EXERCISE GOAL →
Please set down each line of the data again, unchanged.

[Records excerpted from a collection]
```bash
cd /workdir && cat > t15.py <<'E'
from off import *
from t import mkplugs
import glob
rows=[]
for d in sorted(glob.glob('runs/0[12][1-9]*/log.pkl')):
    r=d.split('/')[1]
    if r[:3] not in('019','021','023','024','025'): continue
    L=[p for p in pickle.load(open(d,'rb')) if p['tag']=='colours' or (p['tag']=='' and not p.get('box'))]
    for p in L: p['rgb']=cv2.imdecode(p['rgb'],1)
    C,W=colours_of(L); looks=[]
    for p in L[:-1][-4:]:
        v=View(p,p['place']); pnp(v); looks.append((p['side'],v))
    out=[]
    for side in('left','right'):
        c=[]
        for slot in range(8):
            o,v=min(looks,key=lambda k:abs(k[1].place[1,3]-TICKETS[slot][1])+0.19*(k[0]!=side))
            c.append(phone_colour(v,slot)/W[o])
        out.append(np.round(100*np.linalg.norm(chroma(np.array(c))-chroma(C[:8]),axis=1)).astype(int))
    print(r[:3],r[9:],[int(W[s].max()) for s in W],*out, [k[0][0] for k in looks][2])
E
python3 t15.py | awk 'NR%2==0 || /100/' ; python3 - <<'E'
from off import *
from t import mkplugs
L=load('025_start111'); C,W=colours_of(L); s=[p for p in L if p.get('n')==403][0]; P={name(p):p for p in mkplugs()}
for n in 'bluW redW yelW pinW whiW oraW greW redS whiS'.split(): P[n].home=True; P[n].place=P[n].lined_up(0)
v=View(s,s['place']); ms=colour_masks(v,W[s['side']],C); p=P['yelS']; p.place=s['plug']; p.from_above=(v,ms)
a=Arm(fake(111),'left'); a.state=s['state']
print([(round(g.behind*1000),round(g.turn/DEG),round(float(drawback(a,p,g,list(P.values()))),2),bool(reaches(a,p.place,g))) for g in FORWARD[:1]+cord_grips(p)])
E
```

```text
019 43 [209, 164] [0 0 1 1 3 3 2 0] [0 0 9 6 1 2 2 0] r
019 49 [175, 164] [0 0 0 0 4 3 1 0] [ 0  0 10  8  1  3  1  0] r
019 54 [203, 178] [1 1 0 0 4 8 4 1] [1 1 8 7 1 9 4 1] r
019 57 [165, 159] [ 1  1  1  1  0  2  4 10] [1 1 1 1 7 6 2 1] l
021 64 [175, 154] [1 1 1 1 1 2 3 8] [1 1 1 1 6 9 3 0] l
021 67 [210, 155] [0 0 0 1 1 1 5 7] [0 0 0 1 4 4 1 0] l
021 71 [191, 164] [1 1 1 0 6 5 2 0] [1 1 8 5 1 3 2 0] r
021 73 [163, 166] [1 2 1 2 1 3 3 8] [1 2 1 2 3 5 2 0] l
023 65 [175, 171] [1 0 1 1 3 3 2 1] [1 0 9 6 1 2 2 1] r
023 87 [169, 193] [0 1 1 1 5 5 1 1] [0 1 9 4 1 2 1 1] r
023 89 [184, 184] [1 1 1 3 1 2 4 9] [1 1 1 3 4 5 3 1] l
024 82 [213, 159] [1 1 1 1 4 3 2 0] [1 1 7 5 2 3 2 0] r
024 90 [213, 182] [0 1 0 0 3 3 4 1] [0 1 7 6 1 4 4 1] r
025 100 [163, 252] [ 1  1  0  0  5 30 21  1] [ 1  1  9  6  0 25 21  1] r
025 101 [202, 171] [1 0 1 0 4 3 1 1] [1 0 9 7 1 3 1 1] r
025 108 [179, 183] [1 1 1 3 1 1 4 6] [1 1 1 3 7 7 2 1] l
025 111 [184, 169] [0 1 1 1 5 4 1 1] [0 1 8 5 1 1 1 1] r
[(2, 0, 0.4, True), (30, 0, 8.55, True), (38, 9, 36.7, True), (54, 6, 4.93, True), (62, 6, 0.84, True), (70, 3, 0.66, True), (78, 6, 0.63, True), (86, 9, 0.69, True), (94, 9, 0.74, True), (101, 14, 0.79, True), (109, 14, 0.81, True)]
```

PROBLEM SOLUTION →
```bash
cd /workdir && cat > t15.py <<'E'
from off import *
from t import mkplugs
import glob
rows=[]
for d in sorted(glob.glob('runs/0[12][1-9]*/log.pkl')):
    r=d.split('/')[1]
    if r[:3] not in('019','021','023','024','025'): continue
    L=[p for p in pickle.load(open(d,'rb')) if p['tag']=='colours' or (p['tag']=='' and not p.get('box'))]
    for p in L: p['rgb']=cv2.imdecode(p['rgb'],1)
    C,W=colours_of(L); looks=[]
    for p in L[:-1][-4:]:
        v=View(p,p['place']); pnp(v); looks.append((p['side'],v))
    out=[]
    for side in('left','right'):
        c=[]
        for slot in range(8):
            o,v=min(looks,key=lambda k:abs(k[1].place[1,3]-TICKETS[slot][1])+0.19*(k[0]!=side))
            c.append(phone_colour(v,slot)/W[o])
        out.append(np.round(100*np.linalg.norm(chroma(np.array(c))-chroma(C[:8]),axis=1)).astype(int))
    print(r[:3],r[9:],[int(W[s].max()) for s in W],*out, [k[0][0] for k in looks][2])
E
python3 t15.py | awk 'NR%2==0 || /100/' ; python3 - <<'E'
from off import *
from t import mkplugs
L=load('025_start111'); C,W=colours_of(L); s=[p for p in L if p.get('n')==403][0]; P={name(p):p for p in mkplugs()}
for n in 'bluW redW yelW pinW whiW oraW greW redS whiS'.split(): P[n].home=True; P[n].place=P[n].lined_up(0)
v=View(s,s['place']); ms=colour_masks(v,W[s['side']],C); p=P['yelS']; p.place=s['plug']; p.from_above=(v,ms)
a=Arm(fake(111),'left'); a.state=s['state']
print([(round(g.behind*1000),round(g.turn/DEG),round(float(drawback(a,p,g,list(P.values()))),2),bool(reaches(a,p.place,g))) for g in FORWARD[:1]+cord_grips(p)])
E
```

```text
019 43 [209, 164] [0 0 1 1 3 3 2 0] [0 0 9 6 1 2 2 0] r
019 49 [175, 164] [0 0 0 0 4 3 1 0] [ 0  0 10  8  1  3  1  0] r
019 54 [203, 178] [1 1 0 0 4 8 4 1] [1 1 8 7 1 9 4 1] r
019 57 [165, 159] [ 1  1  1  1  0  2  4 10] [1 1 1 1 7 6 2 1] l
021 64 [175, 154] [1 1 1 1 1 2 3 8] [1 1 1 1 6 9 3 0] l
021 67 [210, 155] [0 0 0 1 1 1 5 7] [0 0 0 1 4 4 1 0] l
021 71 [191, 164] [1 1 1 0 6 5 2 0] [1 1 8 5 1 3 2 0] r
021 73 [163, 166] [1 2 1 2 1 3 3 8] [1 2 1 2 3 5 2 0] l
023 65 [175, 171] [1 0 1 1 3 3 2 1] [1 0 9 6 1 2 2 1] r
023 87 [169, 193] [0 1 1 1 5 5 1 1] [0 1 9 4 1 2 1 1] r
023 89 [184, 184] [1 1 1 3 1 2 4 9] [1 1 1 3 4 5 3 1] l
024 82 [213, 159] [1 1 1 1 4 3 2 0] [1 1 7 5 2 3 2 0] r
024 90 [213, 182] [0 1 0 0 3 3 4 1] [0 1 7 6 1 4 4 1] r
025 100 [163, 252] [ 1  1  0  0  5 30 21  1] [ 1  1  9  6  0 25 21  1] r
025 101 [202, 171] [1 0 1 0 4 3 1 1] [1 0 9 7 1 3 1 1] r
025 108 [179, 183] [1 1 1 3 1 1 4 6] [1 1 1 3 7 7 2 1] l
025 111 [184, 169] [0 1 1 1 5 4 1 1] [0 1 8 5 1 1 1 1] r
[(2, 0, 0.4, True), (30, 0, 8.55, True), (38, 9, 36.7, True), (54, 6, 4.93, True), (62, 6, 0.84, True), (70, 3, 0.66, True), (78, 6, 0.63, True), (86, 9, 0.69, True), (94, 9, 0.74, True), (101, 14, 0.79, True), (109, 14, 0.81, True)]
```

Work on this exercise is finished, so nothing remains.